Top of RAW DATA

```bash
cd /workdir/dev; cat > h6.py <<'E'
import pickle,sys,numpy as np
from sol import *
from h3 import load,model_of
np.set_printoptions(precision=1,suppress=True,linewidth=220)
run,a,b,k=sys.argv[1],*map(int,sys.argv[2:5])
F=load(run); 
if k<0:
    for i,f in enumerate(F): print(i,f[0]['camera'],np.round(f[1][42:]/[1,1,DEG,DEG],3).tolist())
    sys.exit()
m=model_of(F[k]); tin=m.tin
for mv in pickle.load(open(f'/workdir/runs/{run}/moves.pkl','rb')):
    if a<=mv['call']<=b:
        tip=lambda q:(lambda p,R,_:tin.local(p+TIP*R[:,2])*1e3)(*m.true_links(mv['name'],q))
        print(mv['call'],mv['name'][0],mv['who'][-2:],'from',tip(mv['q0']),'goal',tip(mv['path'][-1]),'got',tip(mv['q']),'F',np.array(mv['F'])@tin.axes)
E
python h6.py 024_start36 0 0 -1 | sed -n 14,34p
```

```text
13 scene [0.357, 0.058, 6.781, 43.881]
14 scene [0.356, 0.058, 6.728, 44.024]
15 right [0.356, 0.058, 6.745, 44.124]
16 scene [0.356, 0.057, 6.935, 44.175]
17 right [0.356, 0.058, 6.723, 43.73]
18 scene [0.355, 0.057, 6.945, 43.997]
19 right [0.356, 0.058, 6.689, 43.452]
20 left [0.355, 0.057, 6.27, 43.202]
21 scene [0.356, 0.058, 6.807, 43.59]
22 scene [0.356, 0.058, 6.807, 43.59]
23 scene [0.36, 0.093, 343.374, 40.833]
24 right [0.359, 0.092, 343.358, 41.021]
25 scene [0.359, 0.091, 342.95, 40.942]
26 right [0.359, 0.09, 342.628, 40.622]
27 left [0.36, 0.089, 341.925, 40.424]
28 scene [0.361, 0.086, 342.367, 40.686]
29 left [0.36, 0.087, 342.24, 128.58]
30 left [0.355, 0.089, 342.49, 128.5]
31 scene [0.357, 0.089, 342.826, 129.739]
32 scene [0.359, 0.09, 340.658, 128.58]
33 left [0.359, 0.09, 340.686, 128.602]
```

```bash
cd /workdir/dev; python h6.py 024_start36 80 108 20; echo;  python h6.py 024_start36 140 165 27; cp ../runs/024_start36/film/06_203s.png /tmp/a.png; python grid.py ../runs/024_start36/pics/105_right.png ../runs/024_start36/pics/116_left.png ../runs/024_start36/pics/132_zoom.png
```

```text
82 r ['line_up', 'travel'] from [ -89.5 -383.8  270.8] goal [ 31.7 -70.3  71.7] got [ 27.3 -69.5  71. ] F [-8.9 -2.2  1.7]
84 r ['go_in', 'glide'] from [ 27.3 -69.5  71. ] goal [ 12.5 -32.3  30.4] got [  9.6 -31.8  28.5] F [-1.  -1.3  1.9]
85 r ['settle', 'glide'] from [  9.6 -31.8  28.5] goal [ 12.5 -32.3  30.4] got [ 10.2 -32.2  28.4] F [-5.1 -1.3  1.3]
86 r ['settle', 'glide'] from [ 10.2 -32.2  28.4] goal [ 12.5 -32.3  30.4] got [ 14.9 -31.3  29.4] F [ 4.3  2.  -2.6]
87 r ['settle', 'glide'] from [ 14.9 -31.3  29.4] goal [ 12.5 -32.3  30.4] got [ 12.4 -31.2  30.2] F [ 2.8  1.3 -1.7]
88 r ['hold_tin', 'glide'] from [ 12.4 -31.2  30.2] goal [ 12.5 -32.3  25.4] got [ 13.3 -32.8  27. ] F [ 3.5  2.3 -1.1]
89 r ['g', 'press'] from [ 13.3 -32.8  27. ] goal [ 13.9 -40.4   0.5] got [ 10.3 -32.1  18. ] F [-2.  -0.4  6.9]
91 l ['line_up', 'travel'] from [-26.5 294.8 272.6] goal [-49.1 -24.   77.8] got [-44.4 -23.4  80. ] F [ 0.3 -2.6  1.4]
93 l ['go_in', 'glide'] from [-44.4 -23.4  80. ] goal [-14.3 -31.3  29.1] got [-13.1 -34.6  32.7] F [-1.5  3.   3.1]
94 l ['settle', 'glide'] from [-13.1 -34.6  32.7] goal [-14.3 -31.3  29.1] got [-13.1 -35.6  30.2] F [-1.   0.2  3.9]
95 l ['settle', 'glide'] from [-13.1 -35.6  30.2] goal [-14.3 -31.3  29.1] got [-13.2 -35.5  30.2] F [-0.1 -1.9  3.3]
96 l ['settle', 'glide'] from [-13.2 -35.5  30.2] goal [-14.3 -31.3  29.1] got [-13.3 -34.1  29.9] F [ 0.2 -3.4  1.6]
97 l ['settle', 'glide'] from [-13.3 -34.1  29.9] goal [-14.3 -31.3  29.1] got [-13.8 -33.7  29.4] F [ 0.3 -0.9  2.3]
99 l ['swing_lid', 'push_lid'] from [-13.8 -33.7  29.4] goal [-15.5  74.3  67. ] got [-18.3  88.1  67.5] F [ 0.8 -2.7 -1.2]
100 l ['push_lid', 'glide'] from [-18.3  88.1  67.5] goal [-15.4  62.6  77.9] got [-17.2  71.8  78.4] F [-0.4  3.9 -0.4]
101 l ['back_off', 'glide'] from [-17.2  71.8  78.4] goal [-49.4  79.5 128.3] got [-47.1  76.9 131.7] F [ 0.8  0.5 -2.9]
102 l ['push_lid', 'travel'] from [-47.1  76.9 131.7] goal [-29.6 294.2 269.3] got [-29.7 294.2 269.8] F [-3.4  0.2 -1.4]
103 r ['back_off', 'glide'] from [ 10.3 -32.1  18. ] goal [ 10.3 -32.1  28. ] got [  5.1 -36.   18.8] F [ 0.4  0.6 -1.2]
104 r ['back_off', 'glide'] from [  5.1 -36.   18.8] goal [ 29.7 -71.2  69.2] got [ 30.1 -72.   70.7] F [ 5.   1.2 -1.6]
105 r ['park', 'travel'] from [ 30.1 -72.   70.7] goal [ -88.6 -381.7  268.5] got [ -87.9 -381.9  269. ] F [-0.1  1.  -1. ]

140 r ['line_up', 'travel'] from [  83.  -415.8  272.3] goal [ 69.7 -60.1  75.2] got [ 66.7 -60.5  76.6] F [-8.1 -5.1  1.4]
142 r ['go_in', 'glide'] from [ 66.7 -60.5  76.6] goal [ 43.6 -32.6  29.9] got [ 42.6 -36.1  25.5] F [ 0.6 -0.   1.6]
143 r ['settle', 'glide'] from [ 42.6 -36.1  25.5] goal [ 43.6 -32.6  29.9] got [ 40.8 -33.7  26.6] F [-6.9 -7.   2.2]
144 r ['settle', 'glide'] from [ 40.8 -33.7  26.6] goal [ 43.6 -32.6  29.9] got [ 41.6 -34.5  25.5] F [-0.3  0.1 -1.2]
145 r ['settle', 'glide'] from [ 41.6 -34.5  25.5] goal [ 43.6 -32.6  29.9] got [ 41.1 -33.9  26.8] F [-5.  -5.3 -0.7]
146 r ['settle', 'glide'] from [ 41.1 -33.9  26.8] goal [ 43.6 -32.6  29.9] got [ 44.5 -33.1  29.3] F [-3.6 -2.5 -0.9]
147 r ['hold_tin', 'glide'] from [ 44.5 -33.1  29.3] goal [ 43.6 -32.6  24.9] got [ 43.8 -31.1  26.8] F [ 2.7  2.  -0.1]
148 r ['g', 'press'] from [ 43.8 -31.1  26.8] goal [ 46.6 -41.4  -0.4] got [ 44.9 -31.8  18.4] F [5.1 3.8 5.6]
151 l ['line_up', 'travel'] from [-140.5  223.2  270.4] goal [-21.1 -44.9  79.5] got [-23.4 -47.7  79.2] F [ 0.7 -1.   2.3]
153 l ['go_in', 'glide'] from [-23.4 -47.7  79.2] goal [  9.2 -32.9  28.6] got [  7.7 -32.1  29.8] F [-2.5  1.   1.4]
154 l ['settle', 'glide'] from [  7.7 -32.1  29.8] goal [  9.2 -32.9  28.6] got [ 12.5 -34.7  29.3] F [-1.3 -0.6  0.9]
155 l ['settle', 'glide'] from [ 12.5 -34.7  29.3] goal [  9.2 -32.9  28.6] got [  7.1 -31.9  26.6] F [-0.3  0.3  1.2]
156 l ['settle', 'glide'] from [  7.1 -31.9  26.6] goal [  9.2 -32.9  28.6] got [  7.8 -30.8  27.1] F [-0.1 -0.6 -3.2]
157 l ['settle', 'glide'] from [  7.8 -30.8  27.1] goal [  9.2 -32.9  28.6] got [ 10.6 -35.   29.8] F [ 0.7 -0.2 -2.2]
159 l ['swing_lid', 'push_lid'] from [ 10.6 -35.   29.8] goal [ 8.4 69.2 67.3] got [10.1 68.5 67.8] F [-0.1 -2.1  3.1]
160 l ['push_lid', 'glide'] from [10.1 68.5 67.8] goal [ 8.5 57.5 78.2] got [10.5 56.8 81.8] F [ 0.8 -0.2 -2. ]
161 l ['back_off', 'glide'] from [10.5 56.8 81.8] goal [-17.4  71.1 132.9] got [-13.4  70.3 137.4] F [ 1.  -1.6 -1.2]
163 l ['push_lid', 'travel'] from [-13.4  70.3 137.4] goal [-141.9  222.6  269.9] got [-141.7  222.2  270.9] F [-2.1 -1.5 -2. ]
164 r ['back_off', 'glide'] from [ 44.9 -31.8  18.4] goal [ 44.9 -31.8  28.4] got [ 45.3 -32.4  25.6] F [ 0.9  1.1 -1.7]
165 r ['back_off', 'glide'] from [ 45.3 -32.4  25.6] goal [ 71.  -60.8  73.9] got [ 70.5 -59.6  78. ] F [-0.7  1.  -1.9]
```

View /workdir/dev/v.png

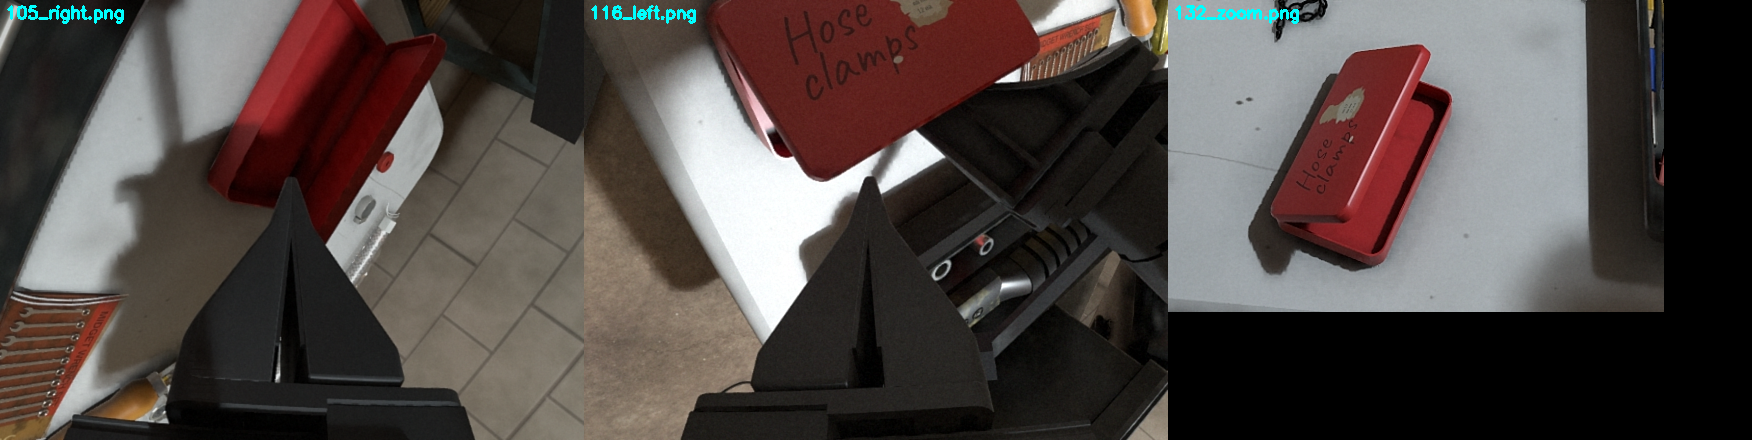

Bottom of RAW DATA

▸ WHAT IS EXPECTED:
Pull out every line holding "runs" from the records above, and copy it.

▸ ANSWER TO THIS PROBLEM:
for mv in pickle.load(open(f'/workdir/runs/{run}/moves.pkl','rb')):
cd /workdir/dev; python h6.py 024_start36 80 108 20; echo;  python h6.py 024_start36 140 165 27; cp ../runs/024_start36/film/06_203s.png /tmp/a.png; python grid.py ../runs/024_start36/pics/105_right.png ../runs/024_start36/pics/116_left.png ../runs/024_start36/pics/132_zoom.png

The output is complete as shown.